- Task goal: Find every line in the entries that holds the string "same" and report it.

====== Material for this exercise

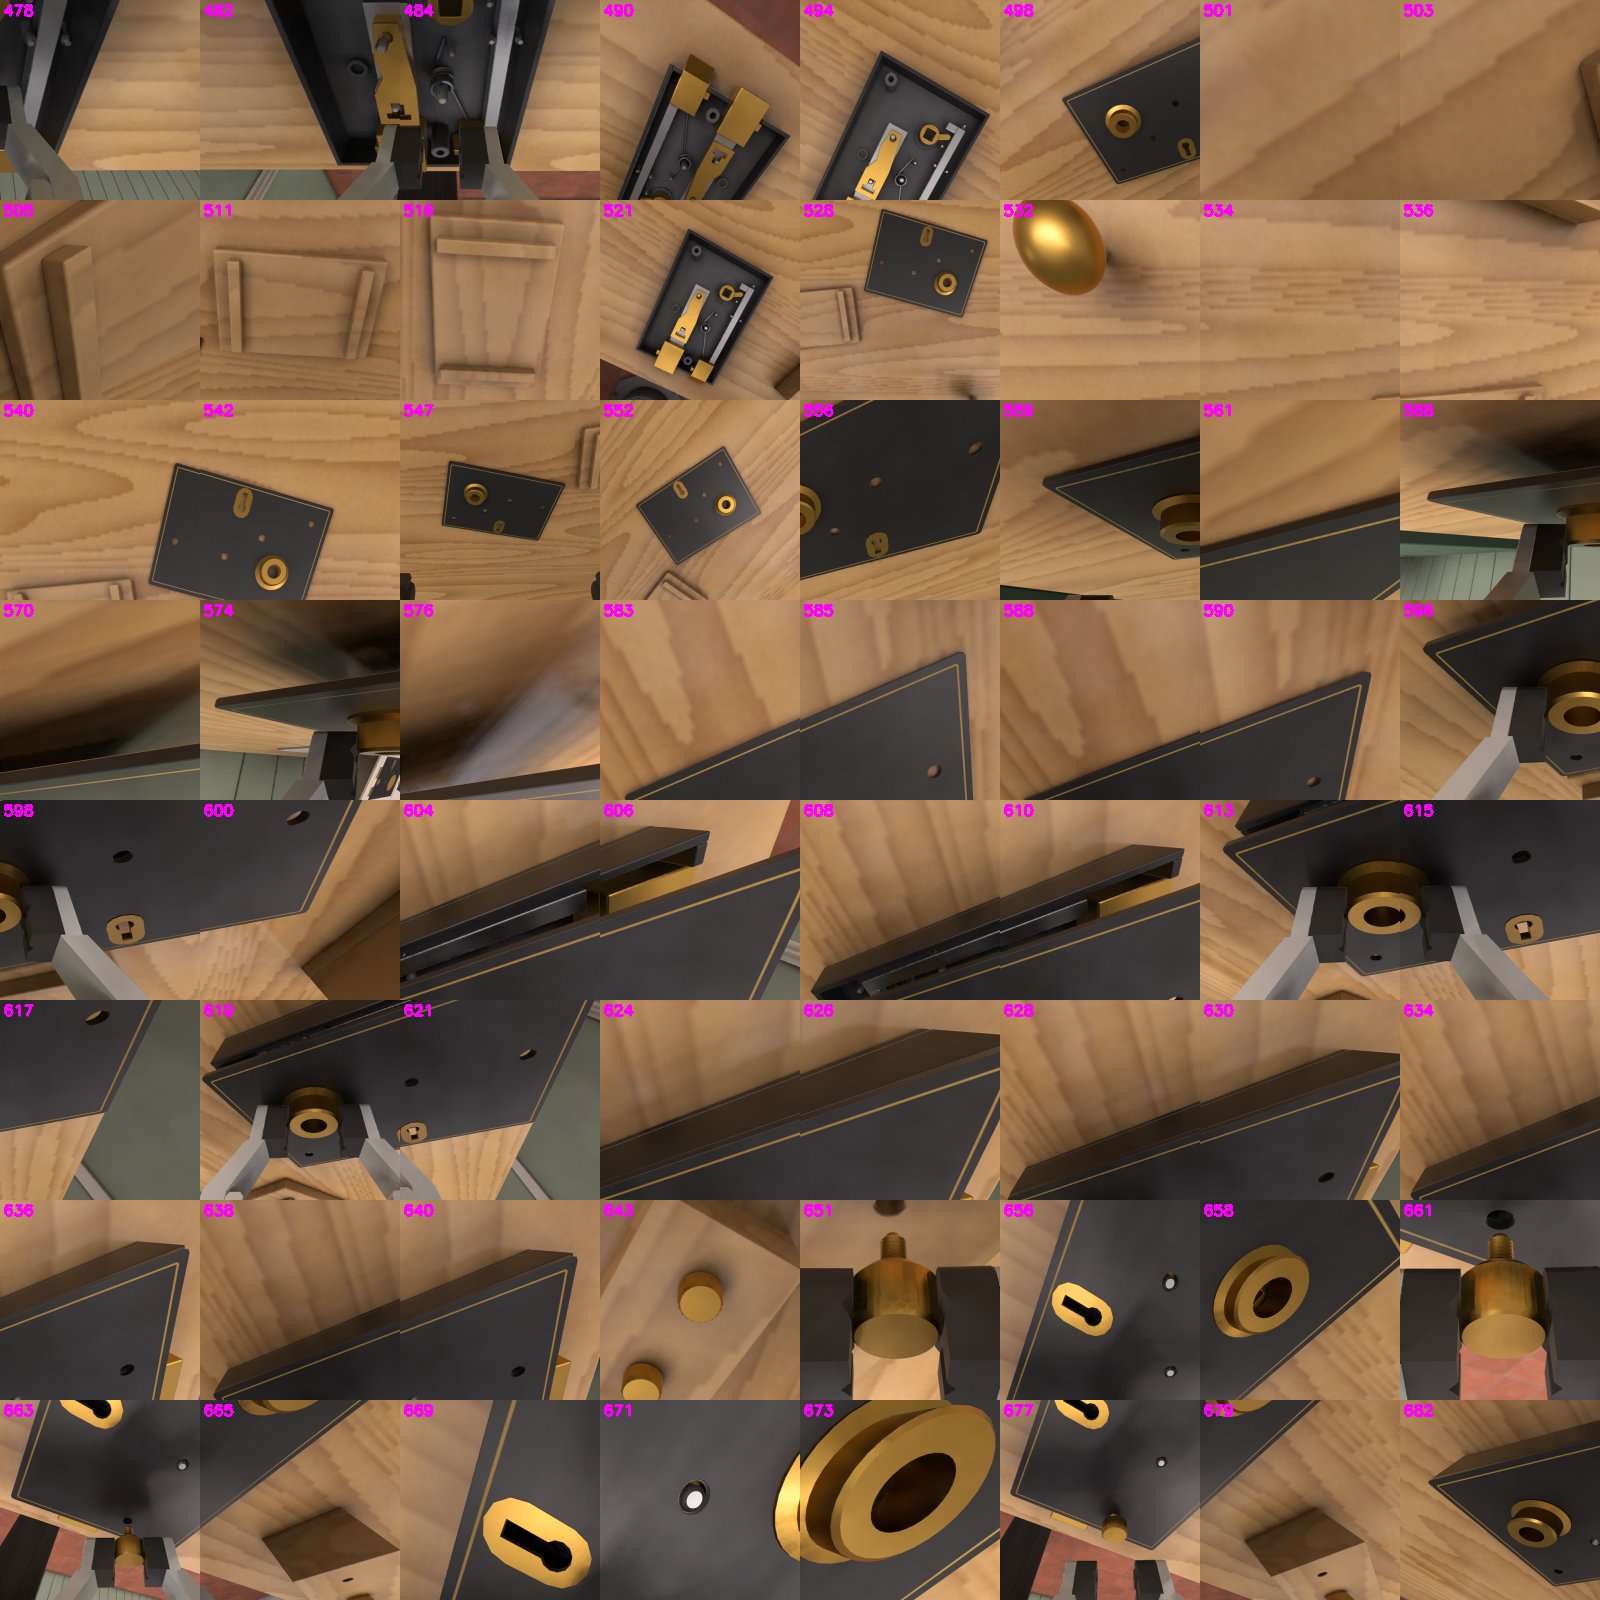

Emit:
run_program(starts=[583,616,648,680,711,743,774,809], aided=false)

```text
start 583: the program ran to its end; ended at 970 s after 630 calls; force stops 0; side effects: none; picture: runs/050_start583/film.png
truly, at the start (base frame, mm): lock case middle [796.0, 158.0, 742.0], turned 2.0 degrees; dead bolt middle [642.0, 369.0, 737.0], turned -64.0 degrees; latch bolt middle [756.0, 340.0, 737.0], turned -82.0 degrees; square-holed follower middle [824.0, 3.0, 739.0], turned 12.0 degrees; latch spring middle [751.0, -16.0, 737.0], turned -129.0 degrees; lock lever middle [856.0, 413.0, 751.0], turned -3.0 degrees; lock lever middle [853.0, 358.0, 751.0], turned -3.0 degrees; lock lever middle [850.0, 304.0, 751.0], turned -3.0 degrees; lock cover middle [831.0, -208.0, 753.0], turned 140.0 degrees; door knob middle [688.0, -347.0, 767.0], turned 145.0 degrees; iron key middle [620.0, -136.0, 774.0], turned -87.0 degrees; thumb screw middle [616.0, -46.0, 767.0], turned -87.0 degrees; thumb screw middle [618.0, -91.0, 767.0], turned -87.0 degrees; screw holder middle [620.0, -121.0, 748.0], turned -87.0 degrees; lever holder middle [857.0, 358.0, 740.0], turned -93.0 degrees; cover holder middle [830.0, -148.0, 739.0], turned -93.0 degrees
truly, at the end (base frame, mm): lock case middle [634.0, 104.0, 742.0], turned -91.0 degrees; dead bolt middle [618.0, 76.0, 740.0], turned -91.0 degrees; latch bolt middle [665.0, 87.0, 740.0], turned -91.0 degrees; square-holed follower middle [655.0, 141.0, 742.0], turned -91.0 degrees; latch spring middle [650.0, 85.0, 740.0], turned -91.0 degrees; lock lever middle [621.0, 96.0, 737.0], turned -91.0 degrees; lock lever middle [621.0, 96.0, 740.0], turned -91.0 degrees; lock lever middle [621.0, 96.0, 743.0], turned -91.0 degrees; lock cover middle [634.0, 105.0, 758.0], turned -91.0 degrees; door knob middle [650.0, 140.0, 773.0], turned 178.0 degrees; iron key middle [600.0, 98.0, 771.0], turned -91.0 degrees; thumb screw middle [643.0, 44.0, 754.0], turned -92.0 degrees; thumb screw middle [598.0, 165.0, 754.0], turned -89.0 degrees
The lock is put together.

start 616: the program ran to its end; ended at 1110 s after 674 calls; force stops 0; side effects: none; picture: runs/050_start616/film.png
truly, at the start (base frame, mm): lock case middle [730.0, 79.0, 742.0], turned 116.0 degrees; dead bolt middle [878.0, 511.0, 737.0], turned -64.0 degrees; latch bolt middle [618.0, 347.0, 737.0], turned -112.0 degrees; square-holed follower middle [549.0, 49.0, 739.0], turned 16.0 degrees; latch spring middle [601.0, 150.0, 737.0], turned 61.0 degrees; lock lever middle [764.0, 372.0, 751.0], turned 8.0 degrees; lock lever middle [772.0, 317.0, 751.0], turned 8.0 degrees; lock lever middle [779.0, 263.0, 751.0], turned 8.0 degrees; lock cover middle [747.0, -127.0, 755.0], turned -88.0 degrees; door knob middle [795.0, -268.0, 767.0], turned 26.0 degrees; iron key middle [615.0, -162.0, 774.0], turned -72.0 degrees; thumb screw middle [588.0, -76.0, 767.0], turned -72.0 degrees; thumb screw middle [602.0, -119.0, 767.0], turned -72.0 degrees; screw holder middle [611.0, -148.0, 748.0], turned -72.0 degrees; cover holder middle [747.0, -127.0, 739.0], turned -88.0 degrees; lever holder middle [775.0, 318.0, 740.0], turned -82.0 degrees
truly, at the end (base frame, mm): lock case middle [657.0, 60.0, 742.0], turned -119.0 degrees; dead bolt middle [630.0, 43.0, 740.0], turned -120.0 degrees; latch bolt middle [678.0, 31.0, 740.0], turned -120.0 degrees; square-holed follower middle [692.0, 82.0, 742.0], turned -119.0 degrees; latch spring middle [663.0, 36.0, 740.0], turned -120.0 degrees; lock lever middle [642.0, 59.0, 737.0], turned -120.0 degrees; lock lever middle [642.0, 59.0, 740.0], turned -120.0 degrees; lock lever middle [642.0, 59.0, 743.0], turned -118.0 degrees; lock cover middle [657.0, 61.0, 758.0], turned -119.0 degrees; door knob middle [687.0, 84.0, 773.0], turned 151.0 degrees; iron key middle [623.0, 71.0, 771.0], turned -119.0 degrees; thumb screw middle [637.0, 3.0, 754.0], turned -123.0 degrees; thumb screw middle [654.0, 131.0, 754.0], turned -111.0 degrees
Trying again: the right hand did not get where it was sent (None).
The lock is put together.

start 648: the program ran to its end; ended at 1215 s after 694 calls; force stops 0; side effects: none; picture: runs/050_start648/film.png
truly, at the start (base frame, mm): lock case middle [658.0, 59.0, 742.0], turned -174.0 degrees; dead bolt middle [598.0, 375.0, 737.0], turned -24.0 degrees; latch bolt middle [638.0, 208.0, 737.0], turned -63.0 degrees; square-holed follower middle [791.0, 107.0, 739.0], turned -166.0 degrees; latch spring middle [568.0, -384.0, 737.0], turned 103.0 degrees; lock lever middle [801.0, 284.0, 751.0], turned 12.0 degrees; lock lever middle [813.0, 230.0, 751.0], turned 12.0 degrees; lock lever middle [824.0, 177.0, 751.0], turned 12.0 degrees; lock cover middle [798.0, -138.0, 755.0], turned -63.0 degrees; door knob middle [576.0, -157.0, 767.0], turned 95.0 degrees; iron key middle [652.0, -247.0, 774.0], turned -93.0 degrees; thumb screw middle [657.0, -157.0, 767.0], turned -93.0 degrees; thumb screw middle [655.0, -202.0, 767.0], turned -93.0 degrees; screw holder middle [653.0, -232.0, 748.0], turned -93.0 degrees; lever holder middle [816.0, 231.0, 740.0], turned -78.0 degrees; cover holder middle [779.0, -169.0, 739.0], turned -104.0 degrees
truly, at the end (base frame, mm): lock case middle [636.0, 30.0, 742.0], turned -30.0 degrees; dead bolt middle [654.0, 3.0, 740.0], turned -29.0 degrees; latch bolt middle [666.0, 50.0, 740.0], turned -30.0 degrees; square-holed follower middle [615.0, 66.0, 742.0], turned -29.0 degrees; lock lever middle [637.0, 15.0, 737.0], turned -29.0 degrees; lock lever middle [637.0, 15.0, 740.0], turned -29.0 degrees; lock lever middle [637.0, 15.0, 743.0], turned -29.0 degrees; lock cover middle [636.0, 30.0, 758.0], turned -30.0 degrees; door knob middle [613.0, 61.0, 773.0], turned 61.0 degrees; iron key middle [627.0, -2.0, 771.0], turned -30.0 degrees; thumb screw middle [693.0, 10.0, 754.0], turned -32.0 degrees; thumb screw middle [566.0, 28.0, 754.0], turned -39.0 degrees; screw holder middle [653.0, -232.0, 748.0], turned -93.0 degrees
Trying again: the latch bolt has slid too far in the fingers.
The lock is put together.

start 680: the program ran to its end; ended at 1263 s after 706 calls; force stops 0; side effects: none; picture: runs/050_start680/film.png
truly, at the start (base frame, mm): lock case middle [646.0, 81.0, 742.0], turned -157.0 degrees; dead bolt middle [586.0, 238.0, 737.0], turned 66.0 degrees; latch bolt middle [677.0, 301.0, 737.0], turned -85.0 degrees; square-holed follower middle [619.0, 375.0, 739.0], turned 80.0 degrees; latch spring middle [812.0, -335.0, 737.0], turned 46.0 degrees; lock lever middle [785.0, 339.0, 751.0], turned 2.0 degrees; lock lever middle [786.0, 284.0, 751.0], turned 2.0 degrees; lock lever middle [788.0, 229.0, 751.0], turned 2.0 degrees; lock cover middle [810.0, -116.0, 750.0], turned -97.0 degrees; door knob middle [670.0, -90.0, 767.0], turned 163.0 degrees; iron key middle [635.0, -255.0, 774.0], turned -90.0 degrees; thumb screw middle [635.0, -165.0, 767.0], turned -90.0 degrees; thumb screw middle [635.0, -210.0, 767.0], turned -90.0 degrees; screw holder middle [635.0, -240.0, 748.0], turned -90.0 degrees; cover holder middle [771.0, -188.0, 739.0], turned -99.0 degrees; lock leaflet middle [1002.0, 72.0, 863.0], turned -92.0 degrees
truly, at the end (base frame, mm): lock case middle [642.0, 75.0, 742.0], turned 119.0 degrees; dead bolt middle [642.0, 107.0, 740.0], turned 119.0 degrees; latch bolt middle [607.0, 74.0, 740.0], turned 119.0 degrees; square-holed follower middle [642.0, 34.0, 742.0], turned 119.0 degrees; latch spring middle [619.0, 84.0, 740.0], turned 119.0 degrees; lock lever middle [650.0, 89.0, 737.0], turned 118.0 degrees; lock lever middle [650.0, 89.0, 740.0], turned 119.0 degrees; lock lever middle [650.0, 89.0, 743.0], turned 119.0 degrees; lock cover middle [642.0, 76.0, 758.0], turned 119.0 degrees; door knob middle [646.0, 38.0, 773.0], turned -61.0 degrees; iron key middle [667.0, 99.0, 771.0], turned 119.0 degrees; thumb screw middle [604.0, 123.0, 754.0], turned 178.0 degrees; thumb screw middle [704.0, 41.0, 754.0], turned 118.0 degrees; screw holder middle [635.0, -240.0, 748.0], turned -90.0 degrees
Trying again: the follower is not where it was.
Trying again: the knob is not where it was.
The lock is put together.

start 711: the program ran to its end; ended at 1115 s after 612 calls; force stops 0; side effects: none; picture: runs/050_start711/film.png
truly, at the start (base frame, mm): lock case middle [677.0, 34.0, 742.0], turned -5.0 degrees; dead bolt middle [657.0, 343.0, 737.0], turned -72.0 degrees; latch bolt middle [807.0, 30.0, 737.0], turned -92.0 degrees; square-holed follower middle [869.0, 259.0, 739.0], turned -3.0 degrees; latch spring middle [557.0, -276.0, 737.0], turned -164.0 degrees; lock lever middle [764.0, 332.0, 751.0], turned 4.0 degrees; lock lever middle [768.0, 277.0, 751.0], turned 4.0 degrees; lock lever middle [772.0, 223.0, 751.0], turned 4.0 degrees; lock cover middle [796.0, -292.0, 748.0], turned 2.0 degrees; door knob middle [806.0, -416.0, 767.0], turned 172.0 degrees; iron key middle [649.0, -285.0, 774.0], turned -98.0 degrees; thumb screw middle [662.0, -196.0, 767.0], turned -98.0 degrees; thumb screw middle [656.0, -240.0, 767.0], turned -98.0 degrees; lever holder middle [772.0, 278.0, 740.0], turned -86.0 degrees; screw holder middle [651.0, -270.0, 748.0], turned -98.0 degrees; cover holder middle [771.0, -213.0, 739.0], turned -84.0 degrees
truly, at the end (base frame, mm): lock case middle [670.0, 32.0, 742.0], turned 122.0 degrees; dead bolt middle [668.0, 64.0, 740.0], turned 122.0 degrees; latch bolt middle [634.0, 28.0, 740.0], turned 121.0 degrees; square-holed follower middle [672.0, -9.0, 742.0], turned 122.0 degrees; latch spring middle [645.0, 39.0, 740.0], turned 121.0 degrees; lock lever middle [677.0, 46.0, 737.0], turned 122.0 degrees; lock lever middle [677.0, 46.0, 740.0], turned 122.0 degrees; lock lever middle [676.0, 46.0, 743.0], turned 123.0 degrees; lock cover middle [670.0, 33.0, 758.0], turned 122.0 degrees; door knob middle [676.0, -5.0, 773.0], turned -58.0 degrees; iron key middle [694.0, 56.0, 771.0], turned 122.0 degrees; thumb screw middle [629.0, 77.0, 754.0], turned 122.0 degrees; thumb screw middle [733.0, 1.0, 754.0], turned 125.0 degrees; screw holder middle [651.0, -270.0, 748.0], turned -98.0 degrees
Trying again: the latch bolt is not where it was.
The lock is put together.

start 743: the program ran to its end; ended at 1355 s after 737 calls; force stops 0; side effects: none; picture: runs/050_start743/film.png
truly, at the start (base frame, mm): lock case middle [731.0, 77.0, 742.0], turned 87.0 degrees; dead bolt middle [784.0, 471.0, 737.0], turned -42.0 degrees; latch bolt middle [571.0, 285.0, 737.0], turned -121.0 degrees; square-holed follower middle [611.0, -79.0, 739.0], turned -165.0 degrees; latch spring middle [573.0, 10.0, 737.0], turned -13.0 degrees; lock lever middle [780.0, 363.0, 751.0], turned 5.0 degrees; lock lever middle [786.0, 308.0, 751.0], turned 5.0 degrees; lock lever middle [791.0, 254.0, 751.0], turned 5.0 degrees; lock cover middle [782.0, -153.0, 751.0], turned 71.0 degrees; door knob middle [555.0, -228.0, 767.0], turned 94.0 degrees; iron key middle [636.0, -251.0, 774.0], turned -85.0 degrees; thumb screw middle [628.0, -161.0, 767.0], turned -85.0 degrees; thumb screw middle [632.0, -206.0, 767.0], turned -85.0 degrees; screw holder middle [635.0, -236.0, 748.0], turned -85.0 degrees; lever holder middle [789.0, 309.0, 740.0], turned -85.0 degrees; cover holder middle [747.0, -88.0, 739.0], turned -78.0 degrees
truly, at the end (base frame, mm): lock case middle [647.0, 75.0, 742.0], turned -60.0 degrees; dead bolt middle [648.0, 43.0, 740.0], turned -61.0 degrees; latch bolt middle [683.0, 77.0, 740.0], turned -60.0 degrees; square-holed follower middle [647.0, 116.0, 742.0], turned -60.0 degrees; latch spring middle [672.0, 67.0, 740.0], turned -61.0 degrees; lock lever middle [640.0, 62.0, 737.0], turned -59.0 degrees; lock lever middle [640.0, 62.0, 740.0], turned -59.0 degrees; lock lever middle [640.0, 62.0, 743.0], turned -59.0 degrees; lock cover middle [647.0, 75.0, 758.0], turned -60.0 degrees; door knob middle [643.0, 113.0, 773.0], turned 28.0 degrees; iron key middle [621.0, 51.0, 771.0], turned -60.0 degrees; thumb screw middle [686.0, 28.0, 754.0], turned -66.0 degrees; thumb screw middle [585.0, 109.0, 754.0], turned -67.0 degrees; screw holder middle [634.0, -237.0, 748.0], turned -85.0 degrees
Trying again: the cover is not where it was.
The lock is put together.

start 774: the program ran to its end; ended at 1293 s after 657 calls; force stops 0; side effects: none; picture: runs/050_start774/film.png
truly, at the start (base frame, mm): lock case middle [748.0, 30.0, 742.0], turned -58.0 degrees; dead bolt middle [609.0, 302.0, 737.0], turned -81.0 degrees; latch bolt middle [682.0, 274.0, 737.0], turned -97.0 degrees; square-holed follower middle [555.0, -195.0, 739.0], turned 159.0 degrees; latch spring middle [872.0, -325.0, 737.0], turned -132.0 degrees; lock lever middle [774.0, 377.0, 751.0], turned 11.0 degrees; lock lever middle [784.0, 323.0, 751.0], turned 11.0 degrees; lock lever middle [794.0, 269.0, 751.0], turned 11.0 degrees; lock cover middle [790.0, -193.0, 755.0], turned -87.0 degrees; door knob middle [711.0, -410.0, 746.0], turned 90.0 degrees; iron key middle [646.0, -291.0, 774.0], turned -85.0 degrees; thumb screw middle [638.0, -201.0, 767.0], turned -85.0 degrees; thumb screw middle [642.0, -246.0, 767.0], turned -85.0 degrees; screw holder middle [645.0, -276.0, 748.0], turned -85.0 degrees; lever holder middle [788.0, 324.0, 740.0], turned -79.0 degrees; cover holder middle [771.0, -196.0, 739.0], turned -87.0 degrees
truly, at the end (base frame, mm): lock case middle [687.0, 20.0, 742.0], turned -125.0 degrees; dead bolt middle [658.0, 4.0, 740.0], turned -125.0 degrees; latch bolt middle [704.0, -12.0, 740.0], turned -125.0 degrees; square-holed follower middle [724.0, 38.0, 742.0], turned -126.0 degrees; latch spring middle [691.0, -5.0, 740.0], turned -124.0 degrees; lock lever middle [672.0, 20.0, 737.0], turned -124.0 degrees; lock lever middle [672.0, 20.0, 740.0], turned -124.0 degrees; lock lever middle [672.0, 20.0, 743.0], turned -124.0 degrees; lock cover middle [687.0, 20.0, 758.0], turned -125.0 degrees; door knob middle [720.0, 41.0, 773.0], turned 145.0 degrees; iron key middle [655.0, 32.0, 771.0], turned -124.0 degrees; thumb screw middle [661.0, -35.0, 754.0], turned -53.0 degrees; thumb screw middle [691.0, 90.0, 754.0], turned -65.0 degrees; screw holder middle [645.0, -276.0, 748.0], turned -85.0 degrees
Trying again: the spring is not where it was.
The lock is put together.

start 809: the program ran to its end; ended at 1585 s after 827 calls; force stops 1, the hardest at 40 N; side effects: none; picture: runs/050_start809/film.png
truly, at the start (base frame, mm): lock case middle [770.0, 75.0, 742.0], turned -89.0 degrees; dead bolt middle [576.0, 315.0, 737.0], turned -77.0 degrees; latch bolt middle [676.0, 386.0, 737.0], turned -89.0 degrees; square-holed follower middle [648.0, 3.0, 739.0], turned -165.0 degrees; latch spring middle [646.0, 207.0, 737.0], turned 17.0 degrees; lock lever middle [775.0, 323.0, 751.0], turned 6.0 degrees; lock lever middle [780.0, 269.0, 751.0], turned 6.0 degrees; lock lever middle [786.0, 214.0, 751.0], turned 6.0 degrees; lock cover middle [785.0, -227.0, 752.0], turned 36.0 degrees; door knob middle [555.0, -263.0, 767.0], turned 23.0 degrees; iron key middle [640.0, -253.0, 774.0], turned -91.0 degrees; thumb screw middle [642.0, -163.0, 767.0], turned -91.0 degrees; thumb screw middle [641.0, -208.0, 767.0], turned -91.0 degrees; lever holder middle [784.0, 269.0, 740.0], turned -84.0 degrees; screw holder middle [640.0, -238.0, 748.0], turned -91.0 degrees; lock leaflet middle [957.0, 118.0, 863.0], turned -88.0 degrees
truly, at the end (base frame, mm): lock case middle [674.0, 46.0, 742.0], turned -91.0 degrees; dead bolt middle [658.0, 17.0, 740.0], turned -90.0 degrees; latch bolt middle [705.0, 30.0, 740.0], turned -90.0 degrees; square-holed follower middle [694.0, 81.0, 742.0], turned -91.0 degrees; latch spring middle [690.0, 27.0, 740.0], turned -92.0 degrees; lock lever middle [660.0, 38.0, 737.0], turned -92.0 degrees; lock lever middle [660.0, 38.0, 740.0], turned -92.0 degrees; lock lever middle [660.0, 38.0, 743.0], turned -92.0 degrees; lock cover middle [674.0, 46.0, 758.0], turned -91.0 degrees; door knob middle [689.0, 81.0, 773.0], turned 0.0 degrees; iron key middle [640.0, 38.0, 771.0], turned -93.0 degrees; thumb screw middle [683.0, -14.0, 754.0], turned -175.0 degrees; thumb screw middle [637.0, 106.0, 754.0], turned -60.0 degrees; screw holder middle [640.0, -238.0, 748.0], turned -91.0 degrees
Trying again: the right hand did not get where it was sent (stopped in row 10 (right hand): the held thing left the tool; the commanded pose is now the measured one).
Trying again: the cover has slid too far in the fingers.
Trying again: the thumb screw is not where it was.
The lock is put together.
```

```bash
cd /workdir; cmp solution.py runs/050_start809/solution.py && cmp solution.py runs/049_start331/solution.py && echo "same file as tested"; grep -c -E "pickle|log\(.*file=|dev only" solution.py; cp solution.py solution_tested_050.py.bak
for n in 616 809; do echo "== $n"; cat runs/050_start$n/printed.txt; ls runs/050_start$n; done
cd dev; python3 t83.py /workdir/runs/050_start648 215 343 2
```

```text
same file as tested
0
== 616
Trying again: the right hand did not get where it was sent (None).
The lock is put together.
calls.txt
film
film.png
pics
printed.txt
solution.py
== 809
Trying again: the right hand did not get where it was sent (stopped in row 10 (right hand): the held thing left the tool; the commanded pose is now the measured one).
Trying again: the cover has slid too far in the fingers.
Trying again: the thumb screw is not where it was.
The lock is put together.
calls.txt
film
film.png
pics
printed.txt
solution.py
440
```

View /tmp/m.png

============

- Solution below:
cd /workdir; cmp solution.py runs/050_start809/solution.py && cmp solution.py runs/049_start331/solution.py && echo "same file as tested"; grep -c -E "pickle|log\(.*file=|dev only" solution.py; cp solution.py solution_tested_050.py.bak
same file as tested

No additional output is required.